No posfácio da edição brasileira de Padre Sérgio, de Lev Tolstói, o crítico e tradutor Boris Schnaiderman sentencia, logo de saída, que a novela “constitui certamente um dos momentos mais patéticos de toda a obra tolstoiana”. A afirmação virulenta tem uma explicação: no final da história, o autor russo dá uma virada inexplicável na trama e a termina de maneira péssima: redentora, moralista, tendenciosa. Um desfecho decepcionante que quase arruína um livro que vinha tão bem.

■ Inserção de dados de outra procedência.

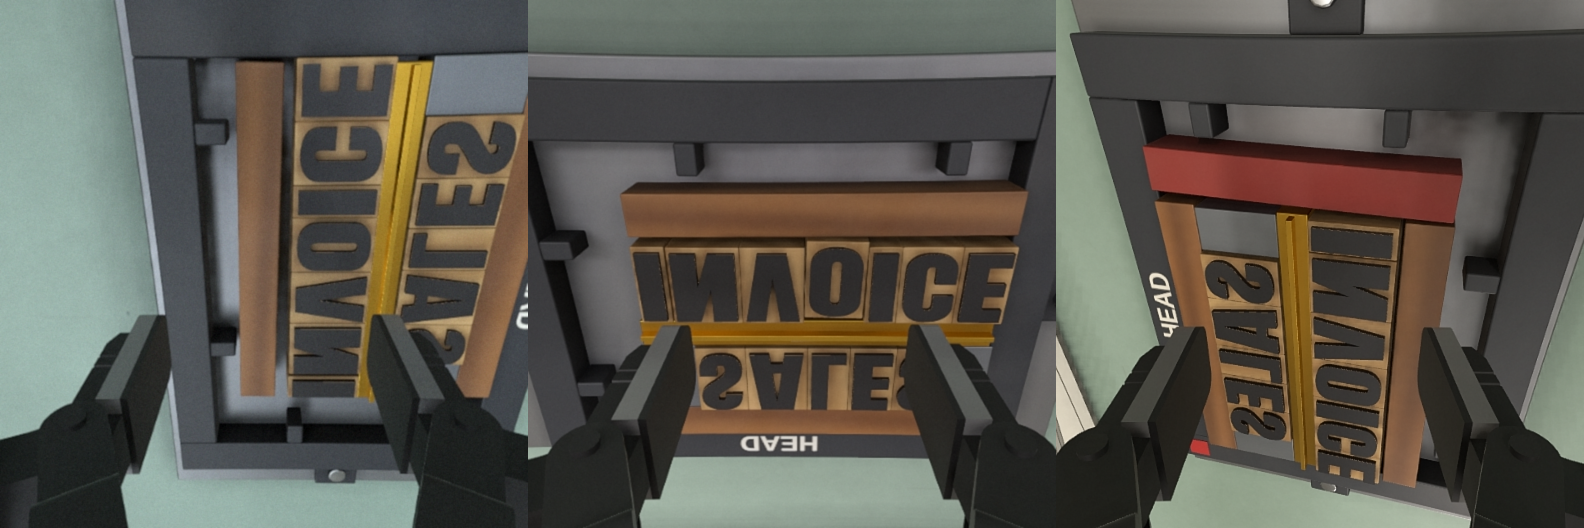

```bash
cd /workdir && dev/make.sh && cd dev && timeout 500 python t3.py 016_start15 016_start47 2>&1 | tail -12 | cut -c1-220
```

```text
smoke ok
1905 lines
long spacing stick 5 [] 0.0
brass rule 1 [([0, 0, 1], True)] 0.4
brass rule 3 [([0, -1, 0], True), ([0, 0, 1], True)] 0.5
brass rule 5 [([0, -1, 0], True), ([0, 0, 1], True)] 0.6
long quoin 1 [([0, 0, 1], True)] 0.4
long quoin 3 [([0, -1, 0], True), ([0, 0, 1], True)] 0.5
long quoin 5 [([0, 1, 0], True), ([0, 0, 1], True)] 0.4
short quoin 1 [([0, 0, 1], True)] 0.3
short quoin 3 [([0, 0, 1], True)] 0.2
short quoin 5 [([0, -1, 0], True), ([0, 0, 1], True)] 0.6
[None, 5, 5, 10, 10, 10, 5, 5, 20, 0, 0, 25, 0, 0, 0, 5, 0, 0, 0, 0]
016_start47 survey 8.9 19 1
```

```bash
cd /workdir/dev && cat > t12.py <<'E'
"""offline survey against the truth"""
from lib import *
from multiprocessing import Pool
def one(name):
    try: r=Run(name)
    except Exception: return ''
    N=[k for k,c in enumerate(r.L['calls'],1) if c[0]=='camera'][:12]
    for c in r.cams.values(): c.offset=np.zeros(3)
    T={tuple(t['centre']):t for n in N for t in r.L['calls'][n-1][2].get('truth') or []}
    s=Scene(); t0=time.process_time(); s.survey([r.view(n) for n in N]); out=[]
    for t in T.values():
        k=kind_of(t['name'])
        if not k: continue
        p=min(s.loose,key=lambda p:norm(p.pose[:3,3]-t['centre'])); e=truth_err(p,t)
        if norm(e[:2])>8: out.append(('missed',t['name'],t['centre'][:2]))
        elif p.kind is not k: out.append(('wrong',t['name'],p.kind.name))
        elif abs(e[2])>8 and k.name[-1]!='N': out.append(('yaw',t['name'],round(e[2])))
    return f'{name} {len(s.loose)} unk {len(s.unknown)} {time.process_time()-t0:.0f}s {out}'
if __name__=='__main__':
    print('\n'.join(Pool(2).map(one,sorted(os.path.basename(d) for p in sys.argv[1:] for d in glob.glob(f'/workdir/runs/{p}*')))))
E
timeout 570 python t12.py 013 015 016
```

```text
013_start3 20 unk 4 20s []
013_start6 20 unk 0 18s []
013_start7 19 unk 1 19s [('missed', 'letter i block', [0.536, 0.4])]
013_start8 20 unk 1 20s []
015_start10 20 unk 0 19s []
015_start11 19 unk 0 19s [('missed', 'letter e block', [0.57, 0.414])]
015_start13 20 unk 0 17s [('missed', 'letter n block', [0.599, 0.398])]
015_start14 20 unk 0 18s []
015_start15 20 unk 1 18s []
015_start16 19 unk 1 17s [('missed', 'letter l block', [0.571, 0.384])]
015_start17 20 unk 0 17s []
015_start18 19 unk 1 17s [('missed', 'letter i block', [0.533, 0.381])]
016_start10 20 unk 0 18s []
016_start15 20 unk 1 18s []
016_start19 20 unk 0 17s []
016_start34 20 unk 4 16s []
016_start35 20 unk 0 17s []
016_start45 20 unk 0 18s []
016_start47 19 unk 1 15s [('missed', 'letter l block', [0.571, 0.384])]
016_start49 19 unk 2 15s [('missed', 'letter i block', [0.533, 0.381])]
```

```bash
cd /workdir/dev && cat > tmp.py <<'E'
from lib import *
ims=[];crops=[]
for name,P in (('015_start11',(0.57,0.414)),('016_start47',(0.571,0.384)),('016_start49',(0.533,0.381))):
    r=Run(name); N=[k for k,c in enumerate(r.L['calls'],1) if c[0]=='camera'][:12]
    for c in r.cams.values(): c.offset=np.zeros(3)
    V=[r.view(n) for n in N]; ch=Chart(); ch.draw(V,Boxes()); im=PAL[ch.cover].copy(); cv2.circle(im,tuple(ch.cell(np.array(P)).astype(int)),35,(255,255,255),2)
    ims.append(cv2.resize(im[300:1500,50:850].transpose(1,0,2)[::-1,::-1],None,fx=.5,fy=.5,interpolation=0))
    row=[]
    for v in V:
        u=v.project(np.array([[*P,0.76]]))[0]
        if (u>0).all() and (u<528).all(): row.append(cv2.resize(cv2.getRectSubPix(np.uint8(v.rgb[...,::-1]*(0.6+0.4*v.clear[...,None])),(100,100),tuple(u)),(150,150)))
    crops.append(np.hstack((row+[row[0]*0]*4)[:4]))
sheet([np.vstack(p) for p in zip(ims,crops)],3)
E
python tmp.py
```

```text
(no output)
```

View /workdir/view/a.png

Tolstói é daquelas figuras cuja vida foi tão marcante, tão cheia de episódios famosos, que às vezes acaba transpondo sua obra. Filho da aristocracia, o conde e militar acabou passando por uma profunda transformação na vida adulta. Veio uma profunda imersão na religião, causada por sérias crises existenciais. Porém não na igreja, que ele desprezava. Acabou excomungado pela Igreja Ortodoxa Russa e escreveu:
Considero todos os sacramentos uns sórdidos e grosseiros sortilégios, sem conformidade com a compreensão de Deus e contra o ensinamento cristão, além de serem uma transgressão direta aos preceitos do Evangelho (…) Acredito no seguinte: acredito no Deus que entendo como espírito, como amor, como começo de tudo. Acredito que ele esteja em mim e eu, nele. Acredito que a vontade de Deus está expressa da forma mais clara e mais compreensível no ensinamento de Cristo homem, mas considero o maior sacrilégio tomá-lo por Deus e dirigir-lhe orações.
Insatisfeito, Tolstói fundou o tolstoismo (definido por ele como “anarquismo cristão”) e isolou-se com seus seguidores na fazenda Iásnaia Poliana. Apreciava os camponeses, pregava o desapego aos bens materiais, defendia o matrimônio e o sexo apenas como reprodução. Se por um lado influenciou positivamente figuras como Gandhi ao pregar a não-violência, por outro se tornou um moralista incorrigível, a ponto de renegar o conceito de arte, diletante demais a seu ver, desprendida da utilidade de ajudar a sociedade.
As novas idéias influenciaram as obras seguintes do mestre. Em casos como o de Padre Sérgio, de maneira decisiva, como observou Boris Schnaiderman. Quando, porém, a pregação não influenciou — ao menos diretamente — a feitura dos livros, o resultado manteve o nível das obras-primas Guerra e paz e Anna Kariênina. É o caso da sublime novela A morte de Ivan Ilitch, com tradução do próprio Schnaiderman. Livro a que não se podem fazer reservas. Cada palavra ali é indispensável. Mesmo em menos de oitenta páginas, o autor conseguiu ser tão perfeito quanto nas centenas de Anna Kariênina, por exemplo. E o Tolstói pregador não ofuscou o escritor.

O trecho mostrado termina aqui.